Vou dar um exemplo de quem manifestou um olhar pleno sobre o todo. Tio Vicente é marceneiro aposentado, pessoa forte e de coração enorme. Outro dia arrancou com a enxada os matos que nasciam na beirada do meio-fio de todo o quarteirão da rua e antes que eu perguntasse o motivo ele se explicou “olha, se eu deixasse crescer teria mais insetos que poderiam picar o vizinho e se ele ficasse doente, poderia passar doença para dentro da minha casa”.

            Ser generoso é compreender que o bem faz bem, não porque se vai para o céu. Generosidade faz bem porque saímos da condição de parasita, daqueles que apenas consomem o que está posto, a água, ar, solo e alimentos e nos colocamos no papel de quem também quer contribuir para o espaço ambiental e social. É o oposto de mesquinhez.

            Mesquinharia é a perspectiva estreita de querer benefícios apenas para os seus e por isso pouco agrega para a humanidade. É o banqueiro que lucra com alta taxa de juros mesmo sob o endividamento de milhões, a mulher de elite que não quer pagar os direitos trabalhistas da emprega doméstica, é o latifundiário que incendeia matas para produzir pasto, o pastor que ganha propina do Ministério da Educação ou o presidente que nega que a fome exista no Brasil.

            A mesquinharia não está apenas nos gestos, no comportamento humano, mas num campo de pensamento que transfere apenas para o indivíduo a carga de sua inteira responsabilidade. Nesse campo, é como se não existisse o infortúnio. É como se não houvesse o acidente de trabalho que não é coberto pela Previdência Social; ou o desalojamento por falta de pagamento do aluguel, ou a mulher que está sem moradia porque fugiu do marido agressor. É como se tudo se resolvesse na força de vontade do indivíduo e na sua perseverança.

            Fé e força são ótimos combustíveis para ação humana. Mas é necessário mais que isso e daí que entram as políticas públicas. Quando há construção de creches, postos de saúde, universidades, há emprego para o pessoal da construção civil. Assim que construídos esses prédios públicos, há contratação de outros trabalhadores e tudo isso gira a economia e a empregabilidade. Se há política pública séria, de fiscalização e multa, isso diminuí a queimada e consequentemente ocorre um controle do preço do alimento, favorecendo a preservação ambiental como também a alimentação acessível.

            Mesquinhez é umbigo. Generosidade é mão que acolhe, é braço que trabalha, é cabeça que sabe que o mundo é bem mais amplo do que pessoas ligadas pela religião ou tipo sanguíneo. Mesquinhez é motociata enquanto famílias perdem entes queridos para o coronavírus. Generosidade é o trabalho invisível de médicos e enfermeiras que se doaram no atendimento aos enfermos. Mesquinhez é o legado da morte, da não vacina, do deboche, da necropolítica. Generosidade foi a luta incessante para que as pessoas tivessem o que comer.

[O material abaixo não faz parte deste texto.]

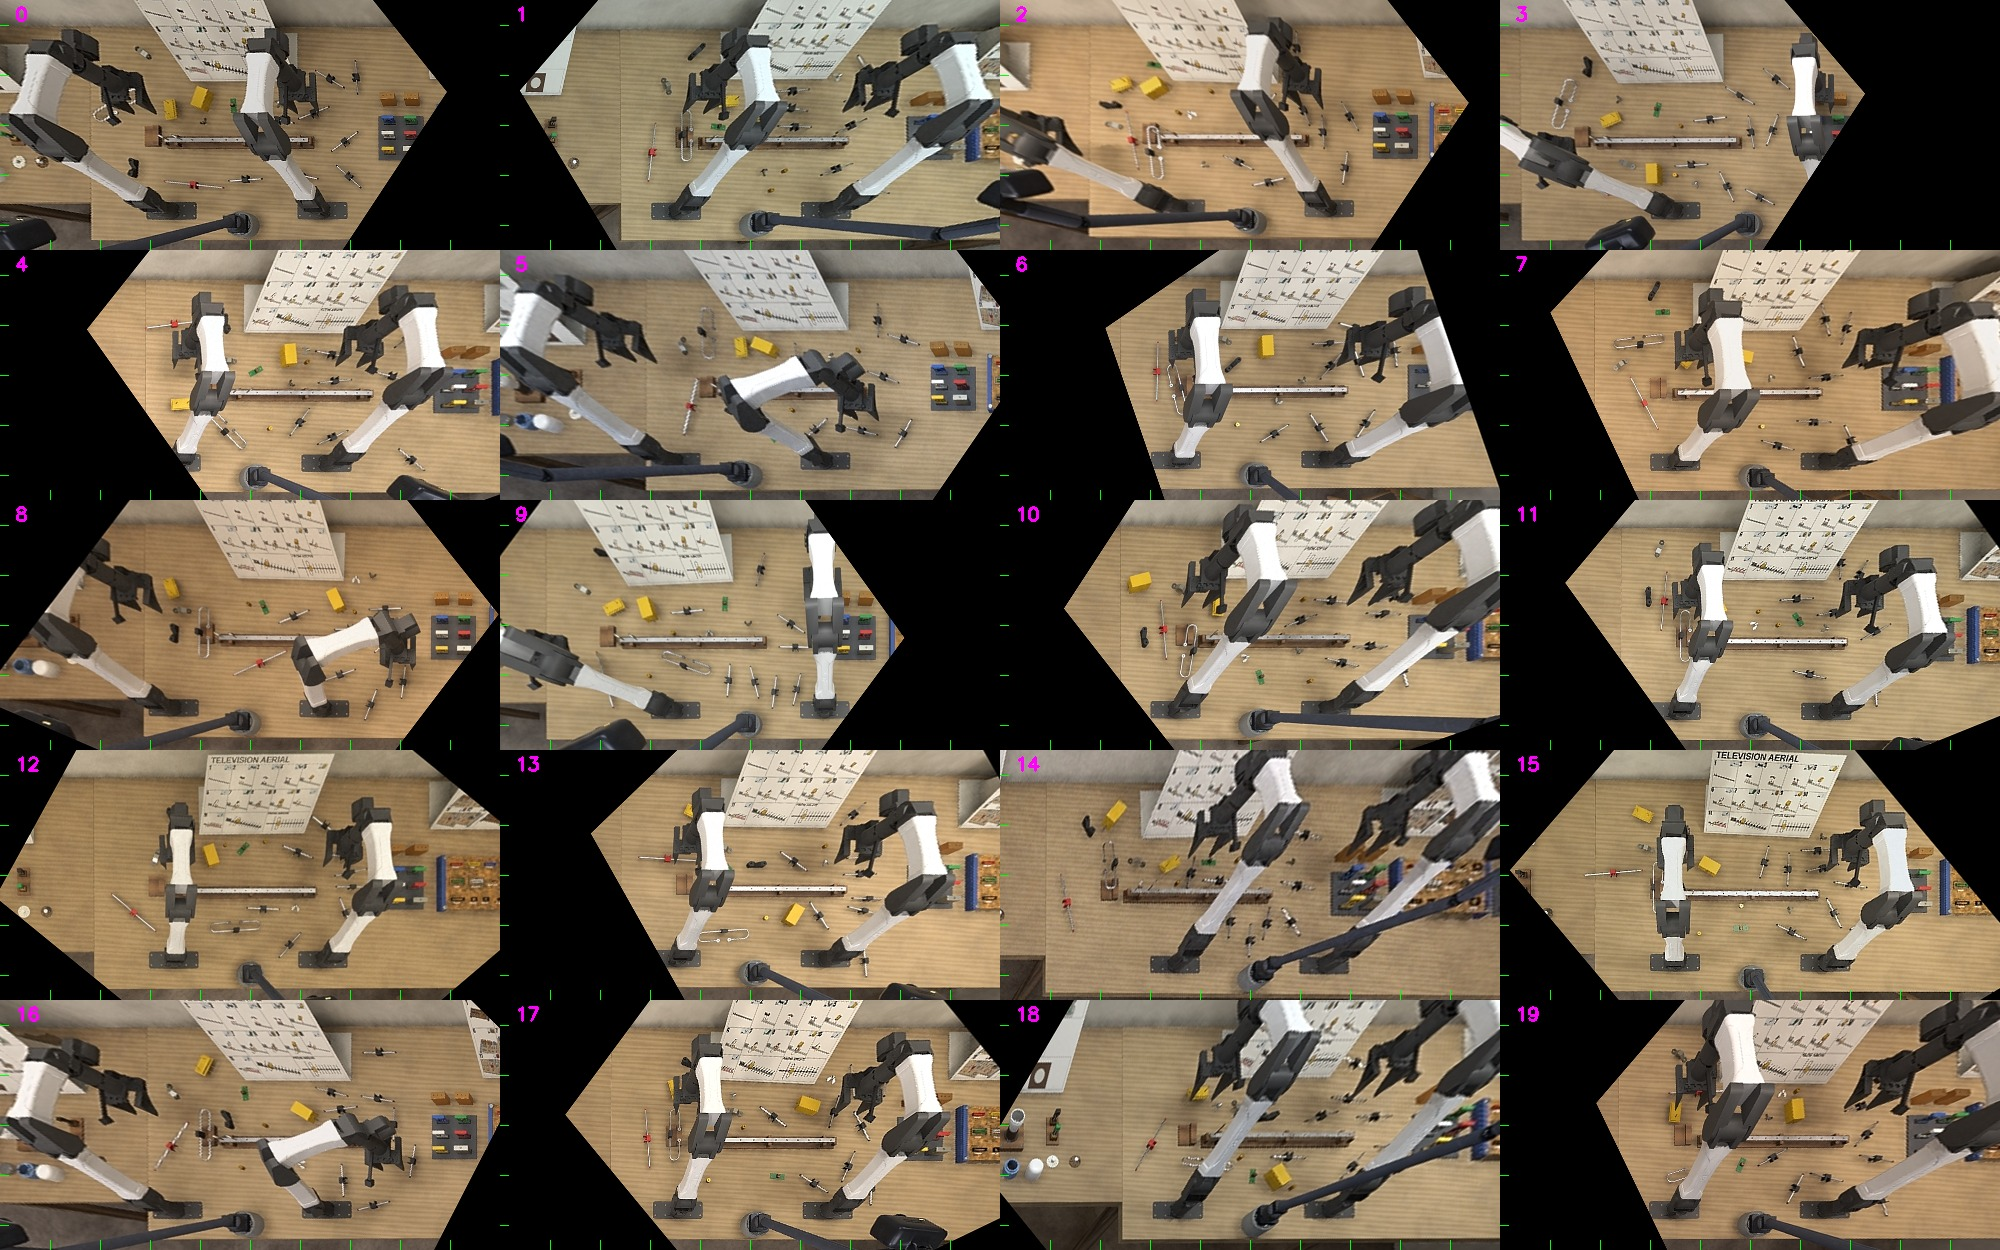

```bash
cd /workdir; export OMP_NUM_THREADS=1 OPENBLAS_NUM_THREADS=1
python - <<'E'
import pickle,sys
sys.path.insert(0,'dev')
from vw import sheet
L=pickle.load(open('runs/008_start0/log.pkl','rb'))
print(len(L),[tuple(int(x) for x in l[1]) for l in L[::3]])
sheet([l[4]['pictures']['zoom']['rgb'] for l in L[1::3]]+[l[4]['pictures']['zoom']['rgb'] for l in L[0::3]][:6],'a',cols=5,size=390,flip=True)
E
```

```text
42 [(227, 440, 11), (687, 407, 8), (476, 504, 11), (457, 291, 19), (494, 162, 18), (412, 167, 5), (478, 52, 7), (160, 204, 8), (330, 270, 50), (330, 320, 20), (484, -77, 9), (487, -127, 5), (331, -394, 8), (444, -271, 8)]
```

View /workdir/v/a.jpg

            Conceição Evaristo já dizia que a periferia e a população pobre e negra sobrevivem porque “combinaram de nos matar, mas nós combinamos de não morrer”. Só há humanidade porque ainda há preocupação uns com os outros. Aliás, segundo Bauman, nos diferenciamos de outros animais por conta da nossa capacidade de cuidar do próximo e isso foi observado entre os antropólogos diante de um fóssil de criatura humanóide que tinha o osso quebrado nos primeiros anos de vida. O interessante foi que esse ser só veio a falecer na vida adulta. Isso significa que não foi largado ao azar da fratura óssea. Alguém cuidou dele e foi possível que seguisse com o bando. Bando… grupo, coletivo. Abandono… estar fora do bando. Que nossa condição humana de cuidado, de generosidade, nos lembre que é possível um outro país, uma outra sociedade para que consigamos um lugar melhor para viver em comunhão uns com os outros e com o meio ambiente, sem deixar ninguém de fora de seus direitos humanos.

 

Ana Paula Ferreira

Supervisora escolar e mestre em Educação

Texto saiu no Jornal Mantiqueira do dia 14/10 e no Jornal da cidade.